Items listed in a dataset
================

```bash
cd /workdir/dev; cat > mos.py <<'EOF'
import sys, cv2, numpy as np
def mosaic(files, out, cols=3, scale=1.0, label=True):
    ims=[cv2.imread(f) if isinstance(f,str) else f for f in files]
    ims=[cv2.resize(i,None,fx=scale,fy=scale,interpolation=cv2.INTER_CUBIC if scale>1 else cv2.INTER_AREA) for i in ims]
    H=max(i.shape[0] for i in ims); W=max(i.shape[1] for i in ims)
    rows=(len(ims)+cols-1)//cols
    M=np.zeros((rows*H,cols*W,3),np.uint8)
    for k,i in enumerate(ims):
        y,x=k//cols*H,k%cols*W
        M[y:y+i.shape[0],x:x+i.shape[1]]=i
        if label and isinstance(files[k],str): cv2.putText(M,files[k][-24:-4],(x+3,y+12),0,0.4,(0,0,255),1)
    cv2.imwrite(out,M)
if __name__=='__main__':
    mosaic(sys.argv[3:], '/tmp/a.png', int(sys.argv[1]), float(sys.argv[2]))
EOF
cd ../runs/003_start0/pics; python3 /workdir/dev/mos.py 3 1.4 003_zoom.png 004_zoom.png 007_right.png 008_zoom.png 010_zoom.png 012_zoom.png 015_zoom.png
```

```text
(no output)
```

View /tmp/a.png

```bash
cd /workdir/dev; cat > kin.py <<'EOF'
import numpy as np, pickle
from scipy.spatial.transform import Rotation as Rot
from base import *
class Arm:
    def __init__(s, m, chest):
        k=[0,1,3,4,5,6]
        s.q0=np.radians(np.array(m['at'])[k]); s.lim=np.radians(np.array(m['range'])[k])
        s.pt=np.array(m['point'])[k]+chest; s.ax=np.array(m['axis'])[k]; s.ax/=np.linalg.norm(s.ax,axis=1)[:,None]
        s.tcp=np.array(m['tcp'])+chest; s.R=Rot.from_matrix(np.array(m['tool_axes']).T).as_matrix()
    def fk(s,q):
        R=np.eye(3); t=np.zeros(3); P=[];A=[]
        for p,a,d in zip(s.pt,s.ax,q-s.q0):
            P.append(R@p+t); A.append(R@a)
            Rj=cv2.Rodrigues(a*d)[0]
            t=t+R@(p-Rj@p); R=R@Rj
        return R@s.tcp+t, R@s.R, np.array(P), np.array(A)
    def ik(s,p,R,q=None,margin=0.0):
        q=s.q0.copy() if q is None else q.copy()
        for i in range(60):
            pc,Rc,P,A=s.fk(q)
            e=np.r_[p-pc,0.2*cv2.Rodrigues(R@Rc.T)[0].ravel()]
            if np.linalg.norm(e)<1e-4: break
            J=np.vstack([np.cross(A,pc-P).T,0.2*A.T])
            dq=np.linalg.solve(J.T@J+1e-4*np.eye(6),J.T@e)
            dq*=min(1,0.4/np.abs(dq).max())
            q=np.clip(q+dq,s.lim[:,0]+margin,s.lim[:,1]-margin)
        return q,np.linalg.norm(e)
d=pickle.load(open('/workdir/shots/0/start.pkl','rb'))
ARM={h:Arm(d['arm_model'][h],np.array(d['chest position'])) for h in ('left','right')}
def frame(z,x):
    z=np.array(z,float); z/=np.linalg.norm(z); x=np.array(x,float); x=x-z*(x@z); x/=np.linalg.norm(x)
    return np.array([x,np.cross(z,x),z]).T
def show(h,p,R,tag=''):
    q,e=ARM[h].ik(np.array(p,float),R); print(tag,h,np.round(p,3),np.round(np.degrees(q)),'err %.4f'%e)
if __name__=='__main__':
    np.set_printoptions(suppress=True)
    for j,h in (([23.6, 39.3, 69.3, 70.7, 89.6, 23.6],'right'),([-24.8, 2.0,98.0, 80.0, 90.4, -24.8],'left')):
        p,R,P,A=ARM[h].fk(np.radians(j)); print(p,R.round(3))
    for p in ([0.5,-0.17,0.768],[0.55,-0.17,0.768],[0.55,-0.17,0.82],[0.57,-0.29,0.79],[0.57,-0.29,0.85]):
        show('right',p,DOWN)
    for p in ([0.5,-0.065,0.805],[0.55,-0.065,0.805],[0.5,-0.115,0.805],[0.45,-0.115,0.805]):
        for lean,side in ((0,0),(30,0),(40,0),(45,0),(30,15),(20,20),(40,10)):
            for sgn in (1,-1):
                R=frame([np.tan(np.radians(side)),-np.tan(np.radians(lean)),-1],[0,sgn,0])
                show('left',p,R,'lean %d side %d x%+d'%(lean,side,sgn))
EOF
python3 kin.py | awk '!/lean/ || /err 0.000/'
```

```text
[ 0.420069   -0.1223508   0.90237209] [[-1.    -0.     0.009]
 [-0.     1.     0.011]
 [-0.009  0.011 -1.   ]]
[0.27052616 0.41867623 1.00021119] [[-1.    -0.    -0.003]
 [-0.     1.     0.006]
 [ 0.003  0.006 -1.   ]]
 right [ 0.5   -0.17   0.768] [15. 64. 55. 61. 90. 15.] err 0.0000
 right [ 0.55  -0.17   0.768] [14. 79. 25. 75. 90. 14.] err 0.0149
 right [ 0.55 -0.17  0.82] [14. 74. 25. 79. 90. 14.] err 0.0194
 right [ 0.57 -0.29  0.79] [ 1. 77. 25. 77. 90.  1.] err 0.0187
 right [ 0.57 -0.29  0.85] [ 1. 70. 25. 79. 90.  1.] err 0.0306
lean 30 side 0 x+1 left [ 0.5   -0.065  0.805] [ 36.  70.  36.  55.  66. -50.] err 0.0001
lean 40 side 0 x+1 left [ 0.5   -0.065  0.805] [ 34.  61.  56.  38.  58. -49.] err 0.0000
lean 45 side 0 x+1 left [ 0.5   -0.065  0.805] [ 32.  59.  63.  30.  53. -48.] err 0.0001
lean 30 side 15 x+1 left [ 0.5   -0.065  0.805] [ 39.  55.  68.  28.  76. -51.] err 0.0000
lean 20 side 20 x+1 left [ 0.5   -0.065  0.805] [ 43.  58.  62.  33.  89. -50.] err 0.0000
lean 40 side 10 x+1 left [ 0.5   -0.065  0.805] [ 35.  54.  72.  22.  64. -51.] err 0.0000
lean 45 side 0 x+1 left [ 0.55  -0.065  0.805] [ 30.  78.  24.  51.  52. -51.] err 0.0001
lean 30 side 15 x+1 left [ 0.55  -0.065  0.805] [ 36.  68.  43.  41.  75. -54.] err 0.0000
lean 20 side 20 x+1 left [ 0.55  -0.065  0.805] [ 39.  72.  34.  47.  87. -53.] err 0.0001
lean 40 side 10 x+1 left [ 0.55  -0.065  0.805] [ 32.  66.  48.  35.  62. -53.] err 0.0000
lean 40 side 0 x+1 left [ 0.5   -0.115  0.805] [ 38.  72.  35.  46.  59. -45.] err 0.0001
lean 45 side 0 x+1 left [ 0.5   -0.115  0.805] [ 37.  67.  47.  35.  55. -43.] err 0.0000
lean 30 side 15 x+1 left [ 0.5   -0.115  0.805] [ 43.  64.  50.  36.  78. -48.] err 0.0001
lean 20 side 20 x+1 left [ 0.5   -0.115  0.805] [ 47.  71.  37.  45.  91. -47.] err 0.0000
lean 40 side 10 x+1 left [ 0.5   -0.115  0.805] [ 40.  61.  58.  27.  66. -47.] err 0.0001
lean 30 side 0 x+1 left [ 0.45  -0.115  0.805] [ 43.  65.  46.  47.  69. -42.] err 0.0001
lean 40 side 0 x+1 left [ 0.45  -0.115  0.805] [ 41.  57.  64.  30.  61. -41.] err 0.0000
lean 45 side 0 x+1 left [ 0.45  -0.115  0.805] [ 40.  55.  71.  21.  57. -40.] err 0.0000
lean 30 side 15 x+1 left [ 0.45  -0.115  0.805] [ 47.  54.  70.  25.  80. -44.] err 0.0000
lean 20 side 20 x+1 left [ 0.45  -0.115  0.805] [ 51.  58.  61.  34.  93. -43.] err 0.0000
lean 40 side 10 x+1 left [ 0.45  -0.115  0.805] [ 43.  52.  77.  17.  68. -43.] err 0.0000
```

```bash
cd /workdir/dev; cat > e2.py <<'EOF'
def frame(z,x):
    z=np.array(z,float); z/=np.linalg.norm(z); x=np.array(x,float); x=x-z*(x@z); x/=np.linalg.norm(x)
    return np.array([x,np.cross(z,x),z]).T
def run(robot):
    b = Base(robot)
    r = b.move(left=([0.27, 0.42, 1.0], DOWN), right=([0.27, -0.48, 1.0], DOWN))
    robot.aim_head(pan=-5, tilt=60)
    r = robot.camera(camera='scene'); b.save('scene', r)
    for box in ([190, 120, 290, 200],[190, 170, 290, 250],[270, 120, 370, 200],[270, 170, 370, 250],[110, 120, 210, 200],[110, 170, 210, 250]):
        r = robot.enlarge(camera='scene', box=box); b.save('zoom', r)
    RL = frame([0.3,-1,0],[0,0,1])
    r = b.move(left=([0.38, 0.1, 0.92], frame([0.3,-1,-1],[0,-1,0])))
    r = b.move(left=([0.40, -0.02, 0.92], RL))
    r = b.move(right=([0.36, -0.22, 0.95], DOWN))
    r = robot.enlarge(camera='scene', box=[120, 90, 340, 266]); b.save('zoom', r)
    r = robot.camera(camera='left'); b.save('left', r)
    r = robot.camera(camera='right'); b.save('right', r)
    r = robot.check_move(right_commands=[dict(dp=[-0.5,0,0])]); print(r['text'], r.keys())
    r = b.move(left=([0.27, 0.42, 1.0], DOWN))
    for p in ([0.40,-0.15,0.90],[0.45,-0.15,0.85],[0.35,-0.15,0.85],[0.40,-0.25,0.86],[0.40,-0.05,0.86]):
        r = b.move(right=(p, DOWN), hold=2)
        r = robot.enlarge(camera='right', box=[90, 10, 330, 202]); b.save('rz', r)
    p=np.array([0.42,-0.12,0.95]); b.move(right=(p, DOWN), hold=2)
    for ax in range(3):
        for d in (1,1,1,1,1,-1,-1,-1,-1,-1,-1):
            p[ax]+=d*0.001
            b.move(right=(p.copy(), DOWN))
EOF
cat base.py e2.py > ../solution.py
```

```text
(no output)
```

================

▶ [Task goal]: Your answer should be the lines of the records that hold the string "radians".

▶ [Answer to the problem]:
        s.q0=np.radians(np.array(m['at'])[k]); s.lim=np.radians(np.array(m['range'])[k])
        p,R,P,A=ARM[h].fk(np.radians(j)); print(p,R.round(3))
                R=frame([np.tan(np.radians(side)),-np.tan(np.radians(lean)),-1],[0,sgn,0])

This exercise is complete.